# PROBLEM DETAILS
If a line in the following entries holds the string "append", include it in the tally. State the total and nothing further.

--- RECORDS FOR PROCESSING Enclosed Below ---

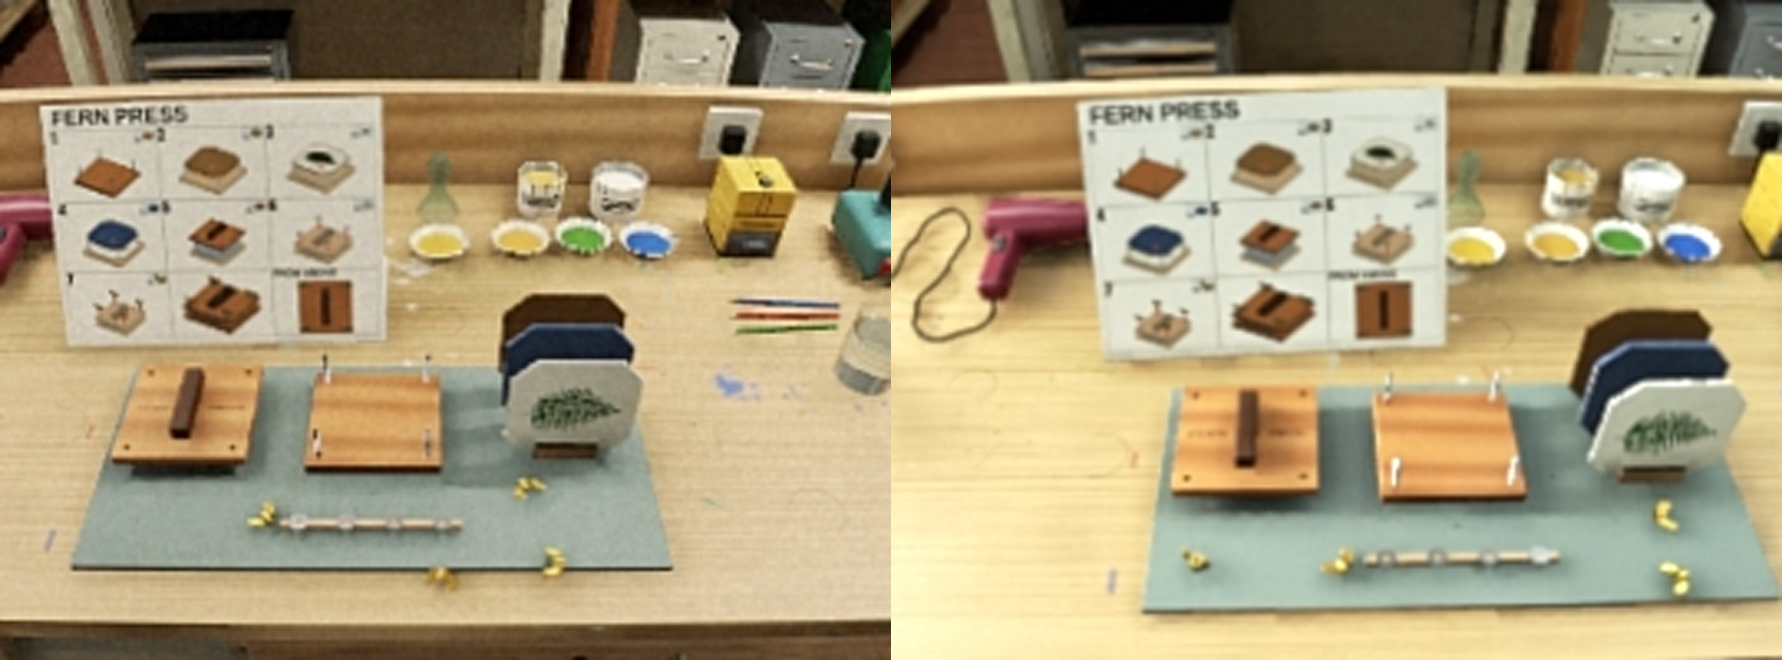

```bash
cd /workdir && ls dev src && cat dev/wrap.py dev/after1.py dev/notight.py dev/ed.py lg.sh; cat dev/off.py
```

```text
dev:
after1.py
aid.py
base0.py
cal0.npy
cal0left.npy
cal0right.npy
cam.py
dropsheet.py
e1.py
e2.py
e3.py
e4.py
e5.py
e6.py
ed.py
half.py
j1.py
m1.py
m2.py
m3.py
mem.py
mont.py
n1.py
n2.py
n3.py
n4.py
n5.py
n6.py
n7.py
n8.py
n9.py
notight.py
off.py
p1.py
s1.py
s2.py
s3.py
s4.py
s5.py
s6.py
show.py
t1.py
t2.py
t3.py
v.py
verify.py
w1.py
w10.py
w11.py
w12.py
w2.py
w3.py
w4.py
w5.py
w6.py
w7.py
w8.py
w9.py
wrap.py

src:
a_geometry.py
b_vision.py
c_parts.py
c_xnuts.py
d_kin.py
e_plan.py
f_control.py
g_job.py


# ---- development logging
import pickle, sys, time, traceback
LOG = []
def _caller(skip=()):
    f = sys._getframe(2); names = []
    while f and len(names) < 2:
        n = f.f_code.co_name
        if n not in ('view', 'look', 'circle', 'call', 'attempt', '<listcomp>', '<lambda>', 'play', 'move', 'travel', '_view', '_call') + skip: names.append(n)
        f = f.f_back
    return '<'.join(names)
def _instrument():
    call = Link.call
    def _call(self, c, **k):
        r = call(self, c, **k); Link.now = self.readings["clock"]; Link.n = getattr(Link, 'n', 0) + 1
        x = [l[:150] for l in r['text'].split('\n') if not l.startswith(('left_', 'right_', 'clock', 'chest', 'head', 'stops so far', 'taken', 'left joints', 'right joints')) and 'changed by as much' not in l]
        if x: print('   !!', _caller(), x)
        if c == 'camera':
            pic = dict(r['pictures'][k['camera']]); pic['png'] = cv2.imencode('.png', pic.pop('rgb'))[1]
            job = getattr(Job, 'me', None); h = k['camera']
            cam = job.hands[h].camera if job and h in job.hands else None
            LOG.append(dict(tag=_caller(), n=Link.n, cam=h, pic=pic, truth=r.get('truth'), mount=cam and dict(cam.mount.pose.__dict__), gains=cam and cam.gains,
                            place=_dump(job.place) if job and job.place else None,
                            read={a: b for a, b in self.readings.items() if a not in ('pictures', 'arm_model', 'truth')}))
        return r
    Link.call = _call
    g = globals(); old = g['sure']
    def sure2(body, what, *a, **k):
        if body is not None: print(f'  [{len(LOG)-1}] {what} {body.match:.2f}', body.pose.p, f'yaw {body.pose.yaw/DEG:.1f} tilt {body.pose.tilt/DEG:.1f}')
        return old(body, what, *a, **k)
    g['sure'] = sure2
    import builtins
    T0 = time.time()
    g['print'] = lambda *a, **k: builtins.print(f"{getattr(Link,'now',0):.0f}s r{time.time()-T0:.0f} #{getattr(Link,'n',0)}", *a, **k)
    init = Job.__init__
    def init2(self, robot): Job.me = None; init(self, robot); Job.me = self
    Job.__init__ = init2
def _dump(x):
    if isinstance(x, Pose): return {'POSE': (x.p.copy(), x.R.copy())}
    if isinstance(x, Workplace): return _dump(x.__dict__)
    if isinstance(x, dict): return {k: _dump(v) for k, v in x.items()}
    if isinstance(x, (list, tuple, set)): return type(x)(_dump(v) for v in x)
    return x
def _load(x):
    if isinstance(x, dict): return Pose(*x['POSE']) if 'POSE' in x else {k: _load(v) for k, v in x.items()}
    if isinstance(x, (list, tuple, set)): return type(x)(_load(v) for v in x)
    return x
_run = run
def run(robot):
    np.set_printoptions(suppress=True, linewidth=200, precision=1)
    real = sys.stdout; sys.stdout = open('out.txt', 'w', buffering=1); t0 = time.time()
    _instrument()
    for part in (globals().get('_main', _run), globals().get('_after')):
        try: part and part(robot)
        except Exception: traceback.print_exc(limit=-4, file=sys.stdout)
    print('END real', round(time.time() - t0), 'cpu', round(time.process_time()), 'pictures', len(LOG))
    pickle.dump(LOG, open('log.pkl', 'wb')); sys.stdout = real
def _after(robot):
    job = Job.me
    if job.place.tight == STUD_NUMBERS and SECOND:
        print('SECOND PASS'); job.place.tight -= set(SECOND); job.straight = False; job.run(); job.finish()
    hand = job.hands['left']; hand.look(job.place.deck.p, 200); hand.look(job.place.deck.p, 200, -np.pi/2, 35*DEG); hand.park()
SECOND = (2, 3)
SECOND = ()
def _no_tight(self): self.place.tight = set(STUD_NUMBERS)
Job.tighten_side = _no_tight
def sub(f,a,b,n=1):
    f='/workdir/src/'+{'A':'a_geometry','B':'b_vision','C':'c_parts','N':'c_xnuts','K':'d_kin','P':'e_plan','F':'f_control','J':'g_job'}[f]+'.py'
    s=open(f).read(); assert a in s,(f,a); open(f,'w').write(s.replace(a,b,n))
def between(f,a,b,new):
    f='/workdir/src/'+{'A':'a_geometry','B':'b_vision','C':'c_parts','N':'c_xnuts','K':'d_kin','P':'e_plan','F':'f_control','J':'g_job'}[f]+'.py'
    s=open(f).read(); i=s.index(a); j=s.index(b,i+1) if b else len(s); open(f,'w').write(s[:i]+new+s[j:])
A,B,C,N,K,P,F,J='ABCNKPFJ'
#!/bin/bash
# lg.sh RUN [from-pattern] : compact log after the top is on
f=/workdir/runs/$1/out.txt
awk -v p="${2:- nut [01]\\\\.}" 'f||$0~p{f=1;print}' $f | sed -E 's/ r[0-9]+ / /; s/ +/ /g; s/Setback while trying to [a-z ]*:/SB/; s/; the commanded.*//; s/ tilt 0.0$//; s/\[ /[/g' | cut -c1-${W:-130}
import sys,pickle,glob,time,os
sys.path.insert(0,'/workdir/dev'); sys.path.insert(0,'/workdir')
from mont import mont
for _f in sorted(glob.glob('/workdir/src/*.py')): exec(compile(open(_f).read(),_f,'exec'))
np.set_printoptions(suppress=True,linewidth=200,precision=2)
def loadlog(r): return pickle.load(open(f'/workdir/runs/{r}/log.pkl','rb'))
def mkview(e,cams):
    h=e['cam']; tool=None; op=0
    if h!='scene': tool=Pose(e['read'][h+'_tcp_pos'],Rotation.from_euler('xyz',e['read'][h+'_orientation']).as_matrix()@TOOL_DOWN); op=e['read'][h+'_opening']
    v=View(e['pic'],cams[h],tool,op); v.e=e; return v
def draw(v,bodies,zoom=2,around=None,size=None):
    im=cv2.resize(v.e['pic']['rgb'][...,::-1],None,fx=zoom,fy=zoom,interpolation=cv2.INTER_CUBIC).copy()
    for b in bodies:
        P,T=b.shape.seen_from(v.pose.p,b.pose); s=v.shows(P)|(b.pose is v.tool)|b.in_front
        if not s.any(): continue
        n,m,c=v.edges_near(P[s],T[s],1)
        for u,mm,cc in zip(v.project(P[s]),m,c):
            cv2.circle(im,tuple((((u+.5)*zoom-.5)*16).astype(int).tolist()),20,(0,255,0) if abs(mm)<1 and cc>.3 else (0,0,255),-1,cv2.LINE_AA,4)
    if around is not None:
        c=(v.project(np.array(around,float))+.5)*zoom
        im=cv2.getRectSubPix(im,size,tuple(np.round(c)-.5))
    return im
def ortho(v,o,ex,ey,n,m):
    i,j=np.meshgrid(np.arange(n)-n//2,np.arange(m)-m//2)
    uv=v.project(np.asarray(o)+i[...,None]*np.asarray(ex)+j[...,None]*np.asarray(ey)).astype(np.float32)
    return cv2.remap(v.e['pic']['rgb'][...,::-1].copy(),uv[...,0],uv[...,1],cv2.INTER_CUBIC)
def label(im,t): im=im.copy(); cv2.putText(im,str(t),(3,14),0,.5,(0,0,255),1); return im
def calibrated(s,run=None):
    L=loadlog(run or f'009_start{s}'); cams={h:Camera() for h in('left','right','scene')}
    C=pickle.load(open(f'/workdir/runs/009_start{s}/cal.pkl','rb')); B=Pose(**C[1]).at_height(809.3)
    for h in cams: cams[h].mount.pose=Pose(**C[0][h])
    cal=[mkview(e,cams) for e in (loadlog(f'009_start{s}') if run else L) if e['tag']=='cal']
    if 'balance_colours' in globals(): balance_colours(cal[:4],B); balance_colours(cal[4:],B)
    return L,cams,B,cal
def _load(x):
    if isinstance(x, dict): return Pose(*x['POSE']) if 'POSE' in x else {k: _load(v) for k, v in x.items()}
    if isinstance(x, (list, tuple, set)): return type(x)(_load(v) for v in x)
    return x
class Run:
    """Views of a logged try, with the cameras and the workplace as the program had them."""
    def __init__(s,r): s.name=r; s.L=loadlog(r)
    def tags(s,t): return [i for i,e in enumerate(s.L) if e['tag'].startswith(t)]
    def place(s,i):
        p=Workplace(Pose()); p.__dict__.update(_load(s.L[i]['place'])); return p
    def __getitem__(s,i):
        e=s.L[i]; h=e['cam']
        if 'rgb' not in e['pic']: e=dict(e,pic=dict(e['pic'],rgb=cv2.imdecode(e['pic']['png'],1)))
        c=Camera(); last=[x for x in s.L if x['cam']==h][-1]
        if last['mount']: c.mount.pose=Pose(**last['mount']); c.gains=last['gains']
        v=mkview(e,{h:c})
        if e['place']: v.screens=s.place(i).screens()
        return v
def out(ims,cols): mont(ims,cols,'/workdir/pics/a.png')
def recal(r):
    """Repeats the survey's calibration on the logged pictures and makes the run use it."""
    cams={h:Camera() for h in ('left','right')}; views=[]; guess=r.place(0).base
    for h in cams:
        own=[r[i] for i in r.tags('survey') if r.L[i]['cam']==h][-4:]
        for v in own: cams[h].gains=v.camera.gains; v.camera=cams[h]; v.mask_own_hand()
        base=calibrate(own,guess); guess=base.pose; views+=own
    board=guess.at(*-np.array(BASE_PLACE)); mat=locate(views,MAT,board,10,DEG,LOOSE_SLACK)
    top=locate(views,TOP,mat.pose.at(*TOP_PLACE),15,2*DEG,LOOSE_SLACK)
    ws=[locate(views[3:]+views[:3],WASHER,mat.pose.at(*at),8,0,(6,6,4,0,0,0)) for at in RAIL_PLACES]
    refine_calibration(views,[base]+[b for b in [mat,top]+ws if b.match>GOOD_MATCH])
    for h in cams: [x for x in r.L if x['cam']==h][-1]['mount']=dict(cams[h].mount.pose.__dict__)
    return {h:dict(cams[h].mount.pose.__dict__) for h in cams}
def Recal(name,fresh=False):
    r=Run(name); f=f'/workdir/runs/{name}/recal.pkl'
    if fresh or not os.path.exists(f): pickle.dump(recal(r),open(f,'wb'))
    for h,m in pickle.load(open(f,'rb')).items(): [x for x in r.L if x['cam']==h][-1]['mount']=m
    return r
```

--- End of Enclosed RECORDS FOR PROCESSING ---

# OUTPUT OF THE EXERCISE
2